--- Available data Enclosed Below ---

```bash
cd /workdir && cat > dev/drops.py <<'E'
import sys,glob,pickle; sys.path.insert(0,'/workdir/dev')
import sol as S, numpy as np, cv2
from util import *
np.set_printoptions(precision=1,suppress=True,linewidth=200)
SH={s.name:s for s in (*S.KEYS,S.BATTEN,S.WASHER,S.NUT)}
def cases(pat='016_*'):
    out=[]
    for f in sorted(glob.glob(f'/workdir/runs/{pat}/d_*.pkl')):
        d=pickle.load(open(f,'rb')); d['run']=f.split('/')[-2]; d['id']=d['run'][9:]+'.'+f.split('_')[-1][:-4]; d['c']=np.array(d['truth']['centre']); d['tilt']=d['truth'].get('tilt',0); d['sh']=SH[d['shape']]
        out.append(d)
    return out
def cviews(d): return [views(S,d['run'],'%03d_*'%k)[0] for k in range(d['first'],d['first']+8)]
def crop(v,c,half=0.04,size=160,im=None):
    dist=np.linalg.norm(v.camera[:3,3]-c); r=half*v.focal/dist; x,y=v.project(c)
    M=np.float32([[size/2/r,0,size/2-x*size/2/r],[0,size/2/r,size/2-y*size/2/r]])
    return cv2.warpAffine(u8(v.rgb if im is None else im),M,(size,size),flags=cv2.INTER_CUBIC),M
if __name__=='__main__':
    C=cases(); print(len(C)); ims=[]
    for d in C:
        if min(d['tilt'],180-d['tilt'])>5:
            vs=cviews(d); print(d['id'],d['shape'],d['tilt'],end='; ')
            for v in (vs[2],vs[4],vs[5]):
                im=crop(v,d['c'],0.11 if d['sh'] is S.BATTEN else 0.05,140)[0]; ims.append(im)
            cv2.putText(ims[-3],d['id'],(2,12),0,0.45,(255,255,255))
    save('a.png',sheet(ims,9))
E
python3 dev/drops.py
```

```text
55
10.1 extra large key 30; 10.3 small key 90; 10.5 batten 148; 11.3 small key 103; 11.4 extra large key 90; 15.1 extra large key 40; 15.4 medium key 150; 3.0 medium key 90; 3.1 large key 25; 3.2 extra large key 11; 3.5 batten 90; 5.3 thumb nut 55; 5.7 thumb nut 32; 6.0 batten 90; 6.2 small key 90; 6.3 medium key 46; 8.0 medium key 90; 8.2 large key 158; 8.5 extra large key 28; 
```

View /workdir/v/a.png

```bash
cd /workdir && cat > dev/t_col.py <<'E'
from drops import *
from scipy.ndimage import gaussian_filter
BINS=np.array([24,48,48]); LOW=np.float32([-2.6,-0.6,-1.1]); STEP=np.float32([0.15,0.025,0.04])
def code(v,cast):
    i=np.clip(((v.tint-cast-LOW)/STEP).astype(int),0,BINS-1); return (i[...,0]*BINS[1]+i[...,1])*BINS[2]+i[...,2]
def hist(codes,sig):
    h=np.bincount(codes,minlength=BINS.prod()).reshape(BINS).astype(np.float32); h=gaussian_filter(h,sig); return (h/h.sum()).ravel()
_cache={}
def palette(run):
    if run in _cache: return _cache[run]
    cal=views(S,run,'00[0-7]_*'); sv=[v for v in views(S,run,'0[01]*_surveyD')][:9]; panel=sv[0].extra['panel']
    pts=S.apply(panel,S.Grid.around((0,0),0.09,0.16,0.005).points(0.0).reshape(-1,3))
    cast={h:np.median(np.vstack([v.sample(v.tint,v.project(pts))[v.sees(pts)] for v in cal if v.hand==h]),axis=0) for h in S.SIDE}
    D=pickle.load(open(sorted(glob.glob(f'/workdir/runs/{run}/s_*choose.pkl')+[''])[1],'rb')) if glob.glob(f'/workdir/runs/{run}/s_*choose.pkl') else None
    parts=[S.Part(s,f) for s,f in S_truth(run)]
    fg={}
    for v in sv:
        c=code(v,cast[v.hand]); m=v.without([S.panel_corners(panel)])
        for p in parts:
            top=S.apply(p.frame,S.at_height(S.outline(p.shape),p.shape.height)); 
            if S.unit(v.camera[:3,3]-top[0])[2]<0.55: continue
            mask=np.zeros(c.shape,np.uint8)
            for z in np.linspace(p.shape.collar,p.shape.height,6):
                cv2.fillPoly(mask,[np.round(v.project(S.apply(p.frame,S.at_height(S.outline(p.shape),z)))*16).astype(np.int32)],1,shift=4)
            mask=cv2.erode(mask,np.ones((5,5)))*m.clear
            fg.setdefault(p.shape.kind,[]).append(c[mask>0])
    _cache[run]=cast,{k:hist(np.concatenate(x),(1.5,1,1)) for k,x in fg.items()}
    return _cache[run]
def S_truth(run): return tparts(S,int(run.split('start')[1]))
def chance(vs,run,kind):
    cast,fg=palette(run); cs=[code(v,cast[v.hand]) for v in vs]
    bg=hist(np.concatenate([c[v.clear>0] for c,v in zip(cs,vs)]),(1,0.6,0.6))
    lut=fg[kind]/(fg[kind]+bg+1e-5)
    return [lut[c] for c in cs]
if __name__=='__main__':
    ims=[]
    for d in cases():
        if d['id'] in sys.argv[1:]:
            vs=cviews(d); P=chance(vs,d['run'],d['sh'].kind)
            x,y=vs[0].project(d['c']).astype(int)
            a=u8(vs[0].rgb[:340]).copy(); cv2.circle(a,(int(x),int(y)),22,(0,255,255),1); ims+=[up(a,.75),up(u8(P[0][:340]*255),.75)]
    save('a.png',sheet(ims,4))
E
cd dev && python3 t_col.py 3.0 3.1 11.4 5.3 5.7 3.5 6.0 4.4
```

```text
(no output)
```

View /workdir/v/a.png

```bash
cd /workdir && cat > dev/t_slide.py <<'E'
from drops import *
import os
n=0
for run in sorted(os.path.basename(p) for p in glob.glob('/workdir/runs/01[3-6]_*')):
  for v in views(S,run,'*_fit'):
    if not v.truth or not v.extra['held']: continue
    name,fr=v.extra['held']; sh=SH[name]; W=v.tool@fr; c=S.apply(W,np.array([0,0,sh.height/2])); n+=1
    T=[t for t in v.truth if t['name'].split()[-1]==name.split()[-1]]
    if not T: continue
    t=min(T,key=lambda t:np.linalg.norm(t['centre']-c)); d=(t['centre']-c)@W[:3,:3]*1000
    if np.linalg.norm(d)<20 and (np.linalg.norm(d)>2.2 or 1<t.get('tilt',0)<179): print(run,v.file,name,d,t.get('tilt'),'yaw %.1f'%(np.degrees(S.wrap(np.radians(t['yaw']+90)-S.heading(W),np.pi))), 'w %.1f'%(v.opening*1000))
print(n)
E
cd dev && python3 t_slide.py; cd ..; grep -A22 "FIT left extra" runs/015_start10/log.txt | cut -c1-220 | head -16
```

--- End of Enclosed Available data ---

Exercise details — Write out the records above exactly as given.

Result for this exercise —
```bash
cd /workdir && cat > dev/drops.py <<'E'
import sys,glob,pickle; sys.path.insert(0,'/workdir/dev')
import sol as S, numpy as np, cv2
from util import *
np.set_printoptions(precision=1,suppress=True,linewidth=200)
SH={s.name:s for s in (*S.KEYS,S.BATTEN,S.WASHER,S.NUT)}
def cases(pat='016_*'):
    out=[]
    for f in sorted(glob.glob(f'/workdir/runs/{pat}/d_*.pkl')):
        d=pickle.load(open(f,'rb')); d['run']=f.split('/')[-2]; d['id']=d['run'][9:]+'.'+f.split('_')[-1][:-4]; d['c']=np.array(d['truth']['centre']); d['tilt']=d['truth'].get('tilt',0); d['sh']=SH[d['shape']]
        out.append(d)
    return out
def cviews(d): return [views(S,d['run'],'%03d_*'%k)[0] for k in range(d['first'],d['first']+8)]
def crop(v,c,half=0.04,size=160,im=None):
    dist=np.linalg.norm(v.camera[:3,3]-c); r=half*v.focal/dist; x,y=v.project(c)
    M=np.float32([[size/2/r,0,size/2-x*size/2/r],[0,size/2/r,size/2-y*size/2/r]])
    return cv2.warpAffine(u8(v.rgb if im is None else im),M,(size,size),flags=cv2.INTER_CUBIC),M
if __name__=='__main__':
    C=cases(); print(len(C)); ims=[]
    for d in C:
        if min(d['tilt'],180-d['tilt'])>5:
            vs=cviews(d); print(d['id'],d['shape'],d['tilt'],end='; ')
            for v in (vs[2],vs[4],vs[5]):
                im=crop(v,d['c'],0.11 if d['sh'] is S.BATTEN else 0.05,140)[0]; ims.append(im)
            cv2.putText(ims[-3],d['id'],(2,12),0,0.45,(255,255,255))
    save('a.png',sheet(ims,9))
E
python3 dev/drops.py
```

```text
55
10.1 extra large key 30; 10.3 small key 90; 10.5 batten 148; 11.3 small key 103; 11.4 extra large key 90; 15.1 extra large key 40; 15.4 medium key 150; 3.0 medium key 90; 3.1 large key 25; 3.2 extra large key 11; 3.5 batten 90; 5.3 thumb nut 55; 5.7 thumb nut 32; 6.0 batten 90; 6.2 small key 90; 6.3 medium key 46; 8.0 medium key 90; 8.2 large key 158; 8.5 extra large key 28; 
```

View /workdir/v/a.png

```bash
cd /workdir && cat > dev/t_col.py <<'E'
from drops import *
from scipy.ndimage import gaussian_filter
BINS=np.array([24,48,48]); LOW=np.float32([-2.6,-0.6,-1.1]); STEP=np.float32([0.15,0.025,0.04])
def code(v,cast):
    i=np.clip(((v.tint-cast-LOW)/STEP).astype(int),0,BINS-1); return (i[...,0]*BINS[1]+i[...,1])*BINS[2]+i[...,2]
def hist(codes,sig):
    h=np.bincount(codes,minlength=BINS.prod()).reshape(BINS).astype(np.float32); h=gaussian_filter(h,sig); return (h/h.sum()).ravel()
_cache={}
def palette(run):
    if run in _cache: return _cache[run]
    cal=views(S,run,'00[0-7]_*'); sv=[v for v in views(S,run,'0[01]*_surveyD')][:9]; panel=sv[0].extra['panel']
    pts=S.apply(panel,S.Grid.around((0,0),0.09,0.16,0.005).points(0.0).reshape(-1,3))
    cast={h:np.median(np.vstack([v.sample(v.tint,v.project(pts))[v.sees(pts)] for v in cal if v.hand==h]),axis=0) for h in S.SIDE}
    D=pickle.load(open(sorted(glob.glob(f'/workdir/runs/{run}/s_*choose.pkl')+[''])[1],'rb')) if glob.glob(f'/workdir/runs/{run}/s_*choose.pkl') else None
    parts=[S.Part(s,f) for s,f in S_truth(run)]
    fg={}
    for v in sv:
        c=code(v,cast[v.hand]); m=v.without([S.panel_corners(panel)])
        for p in parts:
            top=S.apply(p.frame,S.at_height(S.outline(p.shape),p.shape.height)); 
            if S.unit(v.camera[:3,3]-top[0])[2]<0.55: continue
            mask=np.zeros(c.shape,np.uint8)
            for z in np.linspace(p.shape.collar,p.shape.height,6):
                cv2.fillPoly(mask,[np.round(v.project(S.apply(p.frame,S.at_height(S.outline(p.shape),z)))*16).astype(np.int32)],1,shift=4)
            mask=cv2.erode(mask,np.ones((5,5)))*m.clear
            fg.setdefault(p.shape.kind,[]).append(c[mask>0])
    _cache[run]=cast,{k:hist(np.concatenate(x),(1.5,1,1)) for k,x in fg.items()}
    return _cache[run]
def S_truth(run): return tparts(S,int(run.split('start')[1]))
def chance(vs,run,kind):
    cast,fg=palette(run); cs=[code(v,cast[v.hand]) for v in vs]
    bg=hist(np.concatenate([c[v.clear>0] for c,v in zip(cs,vs)]),(1,0.6,0.6))
    lut=fg[kind]/(fg[kind]+bg+1e-5)
    return [lut[c] for c in cs]
if __name__=='__main__':
    ims=[]
    for d in cases():
        if d['id'] in sys.argv[1:]:
            vs=cviews(d); P=chance(vs,d['run'],d['sh'].kind)
            x,y=vs[0].project(d['c']).astype(int)
            a=u8(vs[0].rgb[:340]).copy(); cv2.circle(a,(int(x),int(y)),22,(0,255,255),1); ims+=[up(a,.75),up(u8(P[0][:340]*255),.75)]
    save('a.png',sheet(ims,4))
E
cd dev && python3 t_col.py 3.0 3.1 11.4 5.3 5.7 3.5 6.0 4.4
```

```text
(no output)
```

View /workdir/v/a.png

```bash
cd /workdir && cat > dev/t_slide.py <<'E'
from drops import *
import os
n=0
for run in sorted(os.path.basename(p) for p in glob.glob('/workdir/runs/01[3-6]_*')):
  for v in views(S,run,'*_fit'):
    if not v.truth or not v.extra['held']: continue
    name,fr=v.extra['held']; sh=SH[name]; W=v.tool@fr; c=S.apply(W,np.array([0,0,sh.height/2])); n+=1
    T=[t for t in v.truth if t['name'].split()[-1]==name.split()[-1]]
    if not T: continue
    t=min(T,key=lambda t:np.linalg.norm(t['centre']-c)); d=(t['centre']-c)@W[:3,:3]*1000
    if np.linalg.norm(d)<20 and (np.linalg.norm(d)>2.2 or 1<t.get('tilt',0)<179): print(run,v.file,name,d,t.get('tilt'),'yaw %.1f'%(np.degrees(S.wrap(np.radians(t['yaw']+90)-S.heading(W),np.pi))), 'w %.1f'%(v.opening*1000))
print(n)
E
cd dev && python3 t_slide.py; cd ..; grep -A22 "FIT left extra" runs/015_start10/log.txt | cut -c1-220 | head -16
```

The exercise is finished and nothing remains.